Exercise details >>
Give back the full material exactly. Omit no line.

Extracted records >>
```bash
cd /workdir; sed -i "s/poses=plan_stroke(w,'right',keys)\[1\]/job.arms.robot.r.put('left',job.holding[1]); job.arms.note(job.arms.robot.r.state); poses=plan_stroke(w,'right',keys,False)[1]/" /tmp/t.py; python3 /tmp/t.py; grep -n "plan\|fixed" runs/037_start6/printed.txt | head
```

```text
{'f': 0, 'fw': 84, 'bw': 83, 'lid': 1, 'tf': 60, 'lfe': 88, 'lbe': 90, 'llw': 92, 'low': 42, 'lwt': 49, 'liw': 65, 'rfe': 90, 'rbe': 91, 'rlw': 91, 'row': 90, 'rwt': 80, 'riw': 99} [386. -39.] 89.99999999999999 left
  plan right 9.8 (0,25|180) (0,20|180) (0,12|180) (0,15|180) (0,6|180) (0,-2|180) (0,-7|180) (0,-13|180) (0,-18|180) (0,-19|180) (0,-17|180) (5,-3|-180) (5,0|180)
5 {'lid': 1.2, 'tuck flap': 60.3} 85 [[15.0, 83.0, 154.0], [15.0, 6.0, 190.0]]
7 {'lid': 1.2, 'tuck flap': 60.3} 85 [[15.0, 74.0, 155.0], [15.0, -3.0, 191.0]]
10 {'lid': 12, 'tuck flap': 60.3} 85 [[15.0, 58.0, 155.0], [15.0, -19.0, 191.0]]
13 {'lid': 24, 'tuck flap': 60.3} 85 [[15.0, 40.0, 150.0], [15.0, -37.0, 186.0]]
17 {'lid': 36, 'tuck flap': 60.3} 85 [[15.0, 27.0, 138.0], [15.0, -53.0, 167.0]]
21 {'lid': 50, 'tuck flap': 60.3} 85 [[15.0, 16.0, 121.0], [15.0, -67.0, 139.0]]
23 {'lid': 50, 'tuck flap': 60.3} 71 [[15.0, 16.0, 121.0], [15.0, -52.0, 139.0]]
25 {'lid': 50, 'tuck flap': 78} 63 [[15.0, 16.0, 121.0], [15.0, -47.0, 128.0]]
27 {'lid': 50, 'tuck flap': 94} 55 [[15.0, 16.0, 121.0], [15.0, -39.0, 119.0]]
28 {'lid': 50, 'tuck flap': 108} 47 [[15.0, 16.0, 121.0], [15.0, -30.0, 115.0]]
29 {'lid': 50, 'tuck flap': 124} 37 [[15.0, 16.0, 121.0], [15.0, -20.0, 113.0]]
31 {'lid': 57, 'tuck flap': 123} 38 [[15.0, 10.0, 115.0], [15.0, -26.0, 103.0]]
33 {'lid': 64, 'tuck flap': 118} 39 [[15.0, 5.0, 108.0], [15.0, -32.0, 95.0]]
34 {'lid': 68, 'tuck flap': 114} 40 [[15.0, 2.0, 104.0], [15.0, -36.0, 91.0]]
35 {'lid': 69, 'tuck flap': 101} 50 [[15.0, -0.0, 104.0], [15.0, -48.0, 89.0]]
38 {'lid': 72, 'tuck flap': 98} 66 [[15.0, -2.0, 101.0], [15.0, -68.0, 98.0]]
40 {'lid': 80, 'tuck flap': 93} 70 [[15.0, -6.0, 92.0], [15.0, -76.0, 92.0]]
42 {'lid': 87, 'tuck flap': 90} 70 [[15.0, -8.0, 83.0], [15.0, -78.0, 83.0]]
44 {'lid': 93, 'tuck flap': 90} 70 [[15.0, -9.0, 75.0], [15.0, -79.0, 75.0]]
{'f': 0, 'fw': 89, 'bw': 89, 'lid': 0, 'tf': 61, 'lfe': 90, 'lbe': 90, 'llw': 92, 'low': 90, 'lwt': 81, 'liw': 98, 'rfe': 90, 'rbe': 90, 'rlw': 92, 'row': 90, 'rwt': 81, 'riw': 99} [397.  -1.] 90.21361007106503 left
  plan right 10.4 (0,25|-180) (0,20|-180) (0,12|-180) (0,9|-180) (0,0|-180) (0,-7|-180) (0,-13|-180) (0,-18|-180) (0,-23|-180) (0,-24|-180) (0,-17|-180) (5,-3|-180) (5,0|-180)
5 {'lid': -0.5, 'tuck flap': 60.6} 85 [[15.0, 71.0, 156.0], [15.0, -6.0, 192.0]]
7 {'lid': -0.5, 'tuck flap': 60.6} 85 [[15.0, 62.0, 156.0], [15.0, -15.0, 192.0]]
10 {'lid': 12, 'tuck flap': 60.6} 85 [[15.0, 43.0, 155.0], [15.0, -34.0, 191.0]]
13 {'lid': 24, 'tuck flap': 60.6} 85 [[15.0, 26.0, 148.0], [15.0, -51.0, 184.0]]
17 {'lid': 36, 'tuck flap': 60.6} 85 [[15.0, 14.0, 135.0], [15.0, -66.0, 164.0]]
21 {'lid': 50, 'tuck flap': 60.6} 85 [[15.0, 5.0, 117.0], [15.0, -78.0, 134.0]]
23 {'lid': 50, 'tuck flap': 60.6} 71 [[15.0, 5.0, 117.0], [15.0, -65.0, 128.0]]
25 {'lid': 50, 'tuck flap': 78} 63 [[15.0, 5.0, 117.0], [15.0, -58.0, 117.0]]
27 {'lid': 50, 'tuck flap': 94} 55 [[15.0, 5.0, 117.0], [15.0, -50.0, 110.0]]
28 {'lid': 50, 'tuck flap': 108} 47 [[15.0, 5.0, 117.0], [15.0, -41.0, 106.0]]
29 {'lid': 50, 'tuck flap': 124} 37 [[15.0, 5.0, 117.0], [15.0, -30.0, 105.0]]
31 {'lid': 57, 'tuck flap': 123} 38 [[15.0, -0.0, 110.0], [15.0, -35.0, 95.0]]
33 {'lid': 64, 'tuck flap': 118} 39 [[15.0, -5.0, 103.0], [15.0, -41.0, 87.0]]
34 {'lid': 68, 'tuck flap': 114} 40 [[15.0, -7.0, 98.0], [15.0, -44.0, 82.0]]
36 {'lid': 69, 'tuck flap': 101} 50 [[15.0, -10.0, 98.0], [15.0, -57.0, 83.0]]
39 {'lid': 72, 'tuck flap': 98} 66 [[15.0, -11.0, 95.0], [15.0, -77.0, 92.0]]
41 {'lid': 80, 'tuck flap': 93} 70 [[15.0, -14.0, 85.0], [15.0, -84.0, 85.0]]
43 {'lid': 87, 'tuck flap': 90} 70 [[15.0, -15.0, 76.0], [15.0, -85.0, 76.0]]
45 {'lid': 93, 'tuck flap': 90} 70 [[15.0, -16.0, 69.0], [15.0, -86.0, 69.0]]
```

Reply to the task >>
```bash
cd /workdir; sed -i "s/poses=plan_stroke(w,'right',keys)\[1\]/job.arms.robot.r.put('left',job.holding[1]); job.arms.note(job.arms.robot.r.state); poses=plan_stroke(w,'right',keys,False)[1]/" /tmp/t.py; python3 /tmp/t.py; grep -n "plan\|fixed" runs/037_start6/printed.txt | head
```

```text
{'f': 0, 'fw': 84, 'bw': 83, 'lid': 1, 'tf': 60, 'lfe': 88, 'lbe': 90, 'llw': 92, 'low': 42, 'lwt': 49, 'liw': 65, 'rfe': 90, 'rbe': 91, 'rlw': 91, 'row': 90, 'rwt': 80, 'riw': 99} [386. -39.] 89.99999999999999 left
  plan right 9.8 (0,25|180) (0,20|180) (0,12|180) (0,15|180) (0,6|180) (0,-2|180) (0,-7|180) (0,-13|180) (0,-18|180) (0,-19|180) (0,-17|180) (5,-3|-180) (5,0|180)
5 {'lid': 1.2, 'tuck flap': 60.3} 85 [[15.0, 83.0, 154.0], [15.0, 6.0, 190.0]]
7 {'lid': 1.2, 'tuck flap': 60.3} 85 [[15.0, 74.0, 155.0], [15.0, -3.0, 191.0]]
10 {'lid': 12, 'tuck flap': 60.3} 85 [[15.0, 58.0, 155.0], [15.0, -19.0, 191.0]]
13 {'lid': 24, 'tuck flap': 60.3} 85 [[15.0, 40.0, 150.0], [15.0, -37.0, 186.0]]
17 {'lid': 36, 'tuck flap': 60.3} 85 [[15.0, 27.0, 138.0], [15.0, -53.0, 167.0]]
21 {'lid': 50, 'tuck flap': 60.3} 85 [[15.0, 16.0, 121.0], [15.0, -67.0, 139.0]]
23 {'lid': 50, 'tuck flap': 60.3} 71 [[15.0, 16.0, 121.0], [15.0, -52.0, 139.0]]
25 {'lid': 50, 'tuck flap': 78} 63 [[15.0, 16.0, 121.0], [15.0, -47.0, 128.0]]
27 {'lid': 50, 'tuck flap': 94} 55 [[15.0, 16.0, 121.0], [15.0, -39.0, 119.0]]
28 {'lid': 50, 'tuck flap': 108} 47 [[15.0, 16.0, 121.0], [15.0, -30.0, 115.0]]
29 {'lid': 50, 'tuck flap': 124} 37 [[15.0, 16.0, 121.0], [15.0, -20.0, 113.0]]
31 {'lid': 57, 'tuck flap': 123} 38 [[15.0, 10.0, 115.0], [15.0, -26.0, 103.0]]
33 {'lid': 64, 'tuck flap': 118} 39 [[15.0, 5.0, 108.0], [15.0, -32.0, 95.0]]
34 {'lid': 68, 'tuck flap': 114} 40 [[15.0, 2.0, 104.0], [15.0, -36.0, 91.0]]
35 {'lid': 69, 'tuck flap': 101} 50 [[15.0, -0.0, 104.0], [15.0, -48.0, 89.0]]
38 {'lid': 72, 'tuck flap': 98} 66 [[15.0, -2.0, 101.0], [15.0, -68.0, 98.0]]
40 {'lid': 80, 'tuck flap': 93} 70 [[15.0, -6.0, 92.0], [15.0, -76.0, 92.0]]
42 {'lid': 87, 'tuck flap': 90} 70 [[15.0, -8.0, 83.0], [15.0, -78.0, 83.0]]
44 {'lid': 93, 'tuck flap': 90} 70 [[15.0, -9.0, 75.0], [15.0, -79.0, 75.0]]
{'f': 0, 'fw': 89, 'bw': 89, 'lid': 0, 'tf': 61, 'lfe': 90, 'lbe': 90, 'llw': 92, 'low': 90, 'lwt': 81, 'liw': 98, 'rfe': 90, 'rbe': 90, 'rlw': 92, 'row': 90, 'rwt': 81, 'riw': 99} [397.  -1.] 90.21361007106503 left
  plan right 10.4 (0,25|-180) (0,20|-180) (0,12|-180) (0,9|-180) (0,0|-180) (0,-7|-180) (0,-13|-180) (0,-18|-180) (0,-23|-180) (0,-24|-180) (0,-17|-180) (5,-3|-180) (5,0|-180)
5 {'lid': -0.5, 'tuck flap': 60.6} 85 [[15.0, 71.0, 156.0], [15.0, -6.0, 192.0]]
7 {'lid': -0.5, 'tuck flap': 60.6} 85 [[15.0, 62.0, 156.0], [15.0, -15.0, 192.0]]
10 {'lid': 12, 'tuck flap': 60.6} 85 [[15.0, 43.0, 155.0], [15.0, -34.0, 191.0]]
13 {'lid': 24, 'tuck flap': 60.6} 85 [[15.0, 26.0, 148.0], [15.0, -51.0, 184.0]]
17 {'lid': 36, 'tuck flap': 60.6} 85 [[15.0, 14.0, 135.0], [15.0, -66.0, 164.0]]
21 {'lid': 50, 'tuck flap': 60.6} 85 [[15.0, 5.0, 117.0], [15.0, -78.0, 134.0]]
23 {'lid': 50, 'tuck flap': 60.6} 71 [[15.0, 5.0, 117.0], [15.0, -65.0, 128.0]]
25 {'lid': 50, 'tuck flap': 78} 63 [[15.0, 5.0, 117.0], [15.0, -58.0, 117.0]]
27 {'lid': 50, 'tuck flap': 94} 55 [[15.0, 5.0, 117.0], [15.0, -50.0, 110.0]]
28 {'lid': 50, 'tuck flap': 108} 47 [[15.0, 5.0, 117.0], [15.0, -41.0, 106.0]]
29 {'lid': 50, 'tuck flap': 124} 37 [[15.0, 5.0, 117.0], [15.0, -30.0, 105.0]]
31 {'lid': 57, 'tuck flap': 123} 38 [[15.0, -0.0, 110.0], [15.0, -35.0, 95.0]]
33 {'lid': 64, 'tuck flap': 118} 39 [[15.0, -5.0, 103.0], [15.0, -41.0, 87.0]]
34 {'lid': 68, 'tuck flap': 114} 40 [[15.0, -7.0, 98.0], [15.0, -44.0, 82.0]]
36 {'lid': 69, 'tuck flap': 101} 50 [[15.0, -10.0, 98.0], [15.0, -57.0, 83.0]]
39 {'lid': 72, 'tuck flap': 98} 66 [[15.0, -11.0, 95.0], [15.0, -77.0, 92.0]]
41 {'lid': 80, 'tuck flap': 93} 70 [[15.0, -14.0, 85.0], [15.0, -84.0, 85.0]]
43 {'lid': 87, 'tuck flap': 90} 70 [[15.0, -15.0, 76.0], [15.0, -85.0, 76.0]]
45 {'lid': 93, 'tuck flap': 90} 70 [[15.0, -16.0, 69.0], [15.0, -86.0, 69.0]]
```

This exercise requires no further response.